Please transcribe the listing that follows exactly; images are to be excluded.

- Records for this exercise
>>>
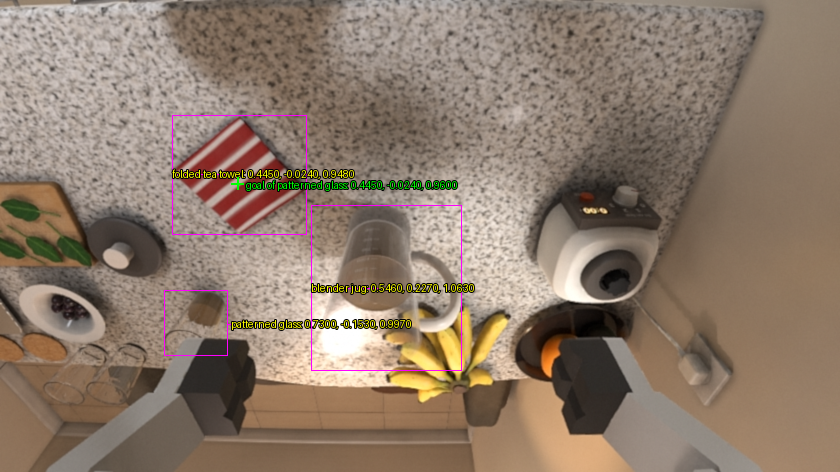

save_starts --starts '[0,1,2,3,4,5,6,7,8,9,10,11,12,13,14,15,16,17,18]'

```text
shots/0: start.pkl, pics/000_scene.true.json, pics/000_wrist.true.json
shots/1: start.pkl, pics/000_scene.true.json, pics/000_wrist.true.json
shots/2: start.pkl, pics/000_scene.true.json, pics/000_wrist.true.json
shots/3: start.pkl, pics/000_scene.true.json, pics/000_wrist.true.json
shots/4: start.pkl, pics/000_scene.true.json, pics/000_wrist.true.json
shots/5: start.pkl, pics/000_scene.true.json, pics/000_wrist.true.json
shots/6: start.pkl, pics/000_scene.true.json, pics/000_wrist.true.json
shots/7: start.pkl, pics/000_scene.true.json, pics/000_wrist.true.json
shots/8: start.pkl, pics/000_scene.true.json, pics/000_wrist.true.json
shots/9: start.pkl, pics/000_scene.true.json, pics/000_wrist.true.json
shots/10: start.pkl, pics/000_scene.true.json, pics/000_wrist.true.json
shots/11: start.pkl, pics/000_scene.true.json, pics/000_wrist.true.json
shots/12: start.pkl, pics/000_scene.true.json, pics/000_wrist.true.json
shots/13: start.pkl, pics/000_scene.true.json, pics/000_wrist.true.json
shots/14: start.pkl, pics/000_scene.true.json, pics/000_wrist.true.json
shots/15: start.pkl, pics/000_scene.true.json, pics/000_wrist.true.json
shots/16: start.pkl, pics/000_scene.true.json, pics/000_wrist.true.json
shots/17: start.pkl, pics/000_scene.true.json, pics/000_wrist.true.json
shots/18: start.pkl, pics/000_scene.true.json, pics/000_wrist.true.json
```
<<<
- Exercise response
save_starts --starts '[0,1,2,3,4,5,6,7,8,9,10,11,12,13,14,15,16,17,18]'

```text
shots/0: start.pkl, pics/000_scene.true.json, pics/000_wrist.true.json
shots/1: start.pkl, pics/000_scene.true.json, pics/000_wrist.true.json
shots/2: start.pkl, pics/000_scene.true.json, pics/000_wrist.true.json
shots/3: start.pkl, pics/000_scene.true.json, pics/000_wrist.true.json
shots/4: start.pkl, pics/000_scene.true.json, pics/000_wrist.true.json
shots/5: start.pkl, pics/000_scene.true.json, pics/000_wrist.true.json
shots/6: start.pkl, pics/000_scene.true.json, pics/000_wrist.true.json
shots/7: start.pkl, pics/000_scene.true.json, pics/000_wrist.true.json
shots/8: start.pkl, pics/000_scene.true.json, pics/000_wrist.true.json
shots/9: start.pkl, pics/000_scene.true.json, pics/000_wrist.true.json
shots/10: start.pkl, pics/000_scene.true.json, pics/000_wrist.true.json
shots/11: start.pkl, pics/000_scene.true.json, pics/000_wrist.true.json
shots/12: start.pkl, pics/000_scene.true.json, pics/000_wrist.true.json
shots/13: start.pkl, pics/000_scene.true.json, pics/000_wrist.true.json
shots/14: start.pkl, pics/000_scene.true.json, pics/000_wrist.true.json
shots/15: start.pkl, pics/000_scene.true.json, pics/000_wrist.true.json
shots/16: start.pkl, pics/000_scene.true.json, pics/000_wrist.true.json
shots/17: start.pkl, pics/000_scene.true.json, pics/000_wrist.true.json
shots/18: start.pkl, pics/000_scene.true.json, pics/000_wrist.true.json
```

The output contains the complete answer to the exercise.